I sigh and scoot back down into the bed. I drop my head onto the pillow. What's the point in arguing? Henri is right and I know it. I saw it for myself. If the globes that he pulled from the Chest are to be trusted, then Lorien is nothing more than wasteland, a dump. The planet still lives but on the surface there is nothing. No water. No plants. No life. Nothing but dirt and rocks and the rubble of the civilization that once existed.

"Did you see anything else?" Henri asks.

"I saw us on the day we left. All of us at the airship right before we took off."

"It was a sad day."

I nod. Henri crosses his arms and gazes out the window, lost in thought. I take a deep breath. "Where was your family during it all?" I ask.

My lights have been off for a good two or three minutes, but I can see the whites of Henri's eyes staring back at me.

"Not with me, not on that day," he says.

We are both silent for a time and then Henri shifts his weight.

"Well, I better get back to bed," he says, bringing an end to the conversation. "Get some sleep."

After he leaves I lie there thinking of the animals, of the rocket, of Henri's family and how I'm sure he never got the chance to say good-bye to them. I know I won't be able to go back to sleep. I never can when the images visit me, when I feel Henri's sadness. It must be a thought constantly on his mind, as it would be for anyone who left under the same circumstances, leaving the only home you've ever known, all the while knowing you will never see the people you love again.
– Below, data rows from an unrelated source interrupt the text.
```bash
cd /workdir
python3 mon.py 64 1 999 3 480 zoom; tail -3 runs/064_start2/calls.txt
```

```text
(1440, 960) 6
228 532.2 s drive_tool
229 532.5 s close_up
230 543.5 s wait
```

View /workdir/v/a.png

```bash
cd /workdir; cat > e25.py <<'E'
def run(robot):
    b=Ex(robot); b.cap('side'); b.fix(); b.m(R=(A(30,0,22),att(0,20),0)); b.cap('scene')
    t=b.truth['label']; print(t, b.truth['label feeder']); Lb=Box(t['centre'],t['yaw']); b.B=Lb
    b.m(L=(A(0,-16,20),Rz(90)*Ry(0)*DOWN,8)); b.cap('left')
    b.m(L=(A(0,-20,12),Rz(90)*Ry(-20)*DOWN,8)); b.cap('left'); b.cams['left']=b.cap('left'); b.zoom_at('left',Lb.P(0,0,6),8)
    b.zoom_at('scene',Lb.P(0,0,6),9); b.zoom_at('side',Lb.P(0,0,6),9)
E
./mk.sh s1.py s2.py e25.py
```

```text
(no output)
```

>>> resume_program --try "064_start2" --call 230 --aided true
I grab my cell phone and text Sarah. I always text her when I can't sleep, or she texts me if it's the other way around. Then we'll talk for as long as it takes to become tired. She calls me twenty seconds after I hit the send button.

"Hey, you," I answer.

"You can't sleep?"

"No."

"What's the matter?" she asks. She yawns on the other end of the line.

"Was just missing you is all. Been lying in bed staring at the ceiling for like an hour now."

"You're silly. You saw me like six hours ago."

"I wish you were still here," I say. She moans. I can hear her smile through the darkness. I roll to my side and hold the phone between my ear and the pillow.